Toute cette fortune devait selon l'usage passer un jour aux mains du fils aîné, François-Louis, né le 6 juillet 1750. À l'âge de quatorze ans, il avait été inscrit a l'école de la compagnie des chevau-légers du roi, après examen des fameuses preuves de noblesse établies par son père.
Mais il était d'une santé délicate, et dut en 1776 quitter la compagnie où il n'avait fait d'ailleurs que de rares apparitions, «n'ayant tardé à venir faire ses exercices dit une note de son dossier, que par sa maladie dont il a donné les preuves». Il souffrait de la poitrine, et bientôt son état s'aggrava à un tel point que les médecins lui déconseillèrent le mariage. Or le cadet, Jean-Baptiste, était entré dans les ordres; pour assurer la postérité, il fallut donc chercher plus loin encore, et tirer de l'ombre, où il était destiné à végéter, le troisième et dernier fils, le petit chevalier de Pratz, Pierre de Lamartine.
Il était né le 21 septembre 1751; selon l'usage du temps, il ne devait pas se marier, mais, comme l'a dit Lamartine, «vieillir dans le grade modeste de capitaine, gagner lentement la croix de Saint-Louis puis, dans un âge avancé, végéter dans une chambre haute de quelque vieux château de son frère aîné, surveiller le jardin, dresser les chevaux, jouer avec les enfants, aimé mais négligé de tout le monde, et achever ainsi sa vie, inaperçu, sans biens, sans femme, sans postérité, jusqu'à ce que les infirmités et la maladie le reléguassent dans la chambre nue où pendaient au mur son casque et sa vieille épée, et qu'on dît un jour dans le château: Le chevalier est mort.»
Cette triste et solitaire existence, Pierre de Lamartine semble l'avoir acceptée avec résignation. À dix-sept ans, après avoir déjà servi deux ans comme volontaire, il adressa au ministre de la Guerre une demande en vue d'obtenir un brevet de sous-lieutenant sans appointements dans le régiment de Dauphin-cavalerie, où commandait le comte de Vibraye, ancien compagnon d'armes de son père.
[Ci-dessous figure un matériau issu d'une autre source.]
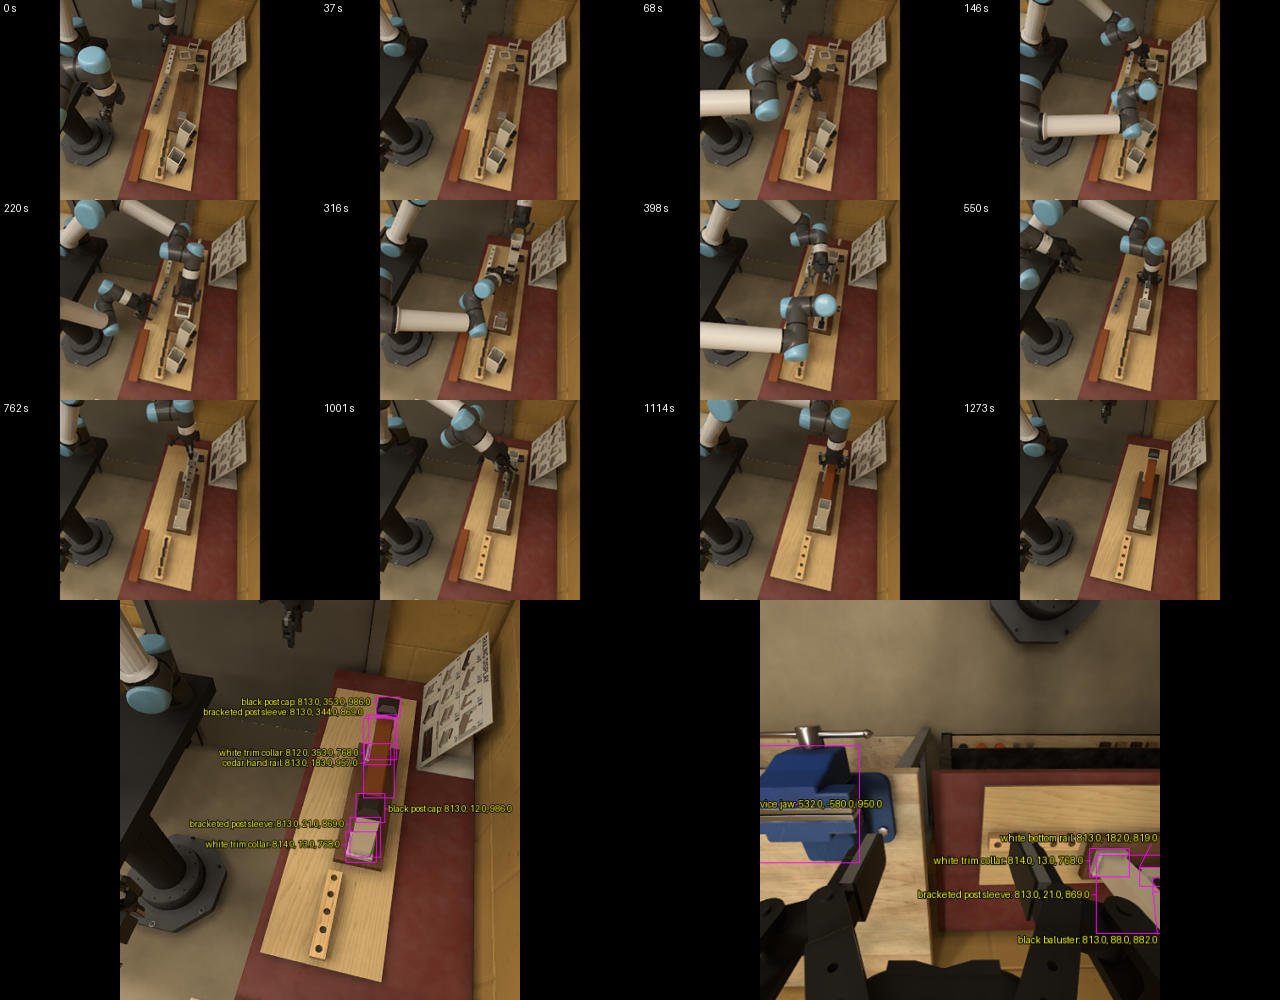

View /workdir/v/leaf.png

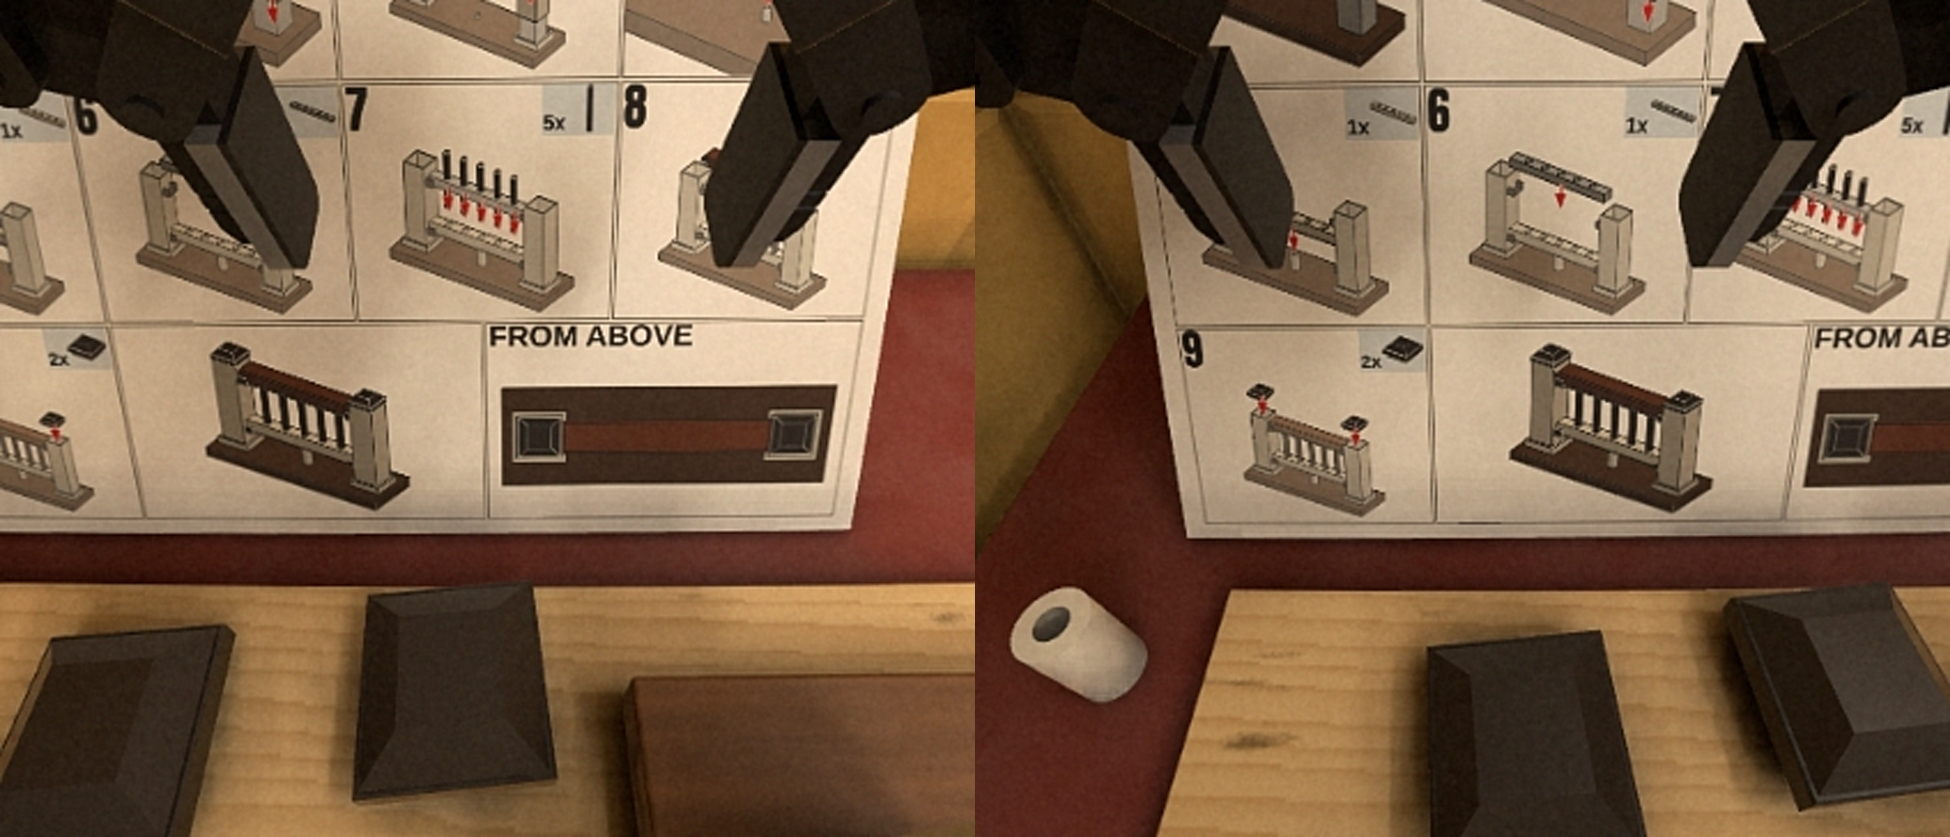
Il ose espérer, terminait-il, qu'on lui accordera cette grâce en considération de ses pères et parents qui ont sacrifié une partie de leur vie et de leur fortune au service du Roy, auquel étant cadet de famille, il se propose lui-même de sacrifier avec zèle sa vie.
Le 11 mai 1769, la demande était accordée; le 1er janvier 1772, il obtenait le grade de sous-lieutenant en pied, celui de lieutenant en second le 18 juin 1776, en premier le 14 février 1779, celui de capitaine en second le 12 juillet 1781, et de capitaine le 9 mars 1788. C'est à cette époque qu'on s'occupa sérieusement de le marier.
Il en était question déjà depuis longtemps, paraît-il, mais d'année en année on ajournait «cette énormité». Lamartine a raconté, avec une verve exquise, toutes les difficultés que rencontra cette décision. C'était un soulèvement général de tous les sentiments de famille. Les chevaliers ne sont pas faits pour se marier, disait la mère révoltée: «c'est monstrueux». Mais d'autre part, laisser s'éteindre le nom, c'eût été, a-t-il dit, un crime contre le sang. Il fallut se décider malgré tout.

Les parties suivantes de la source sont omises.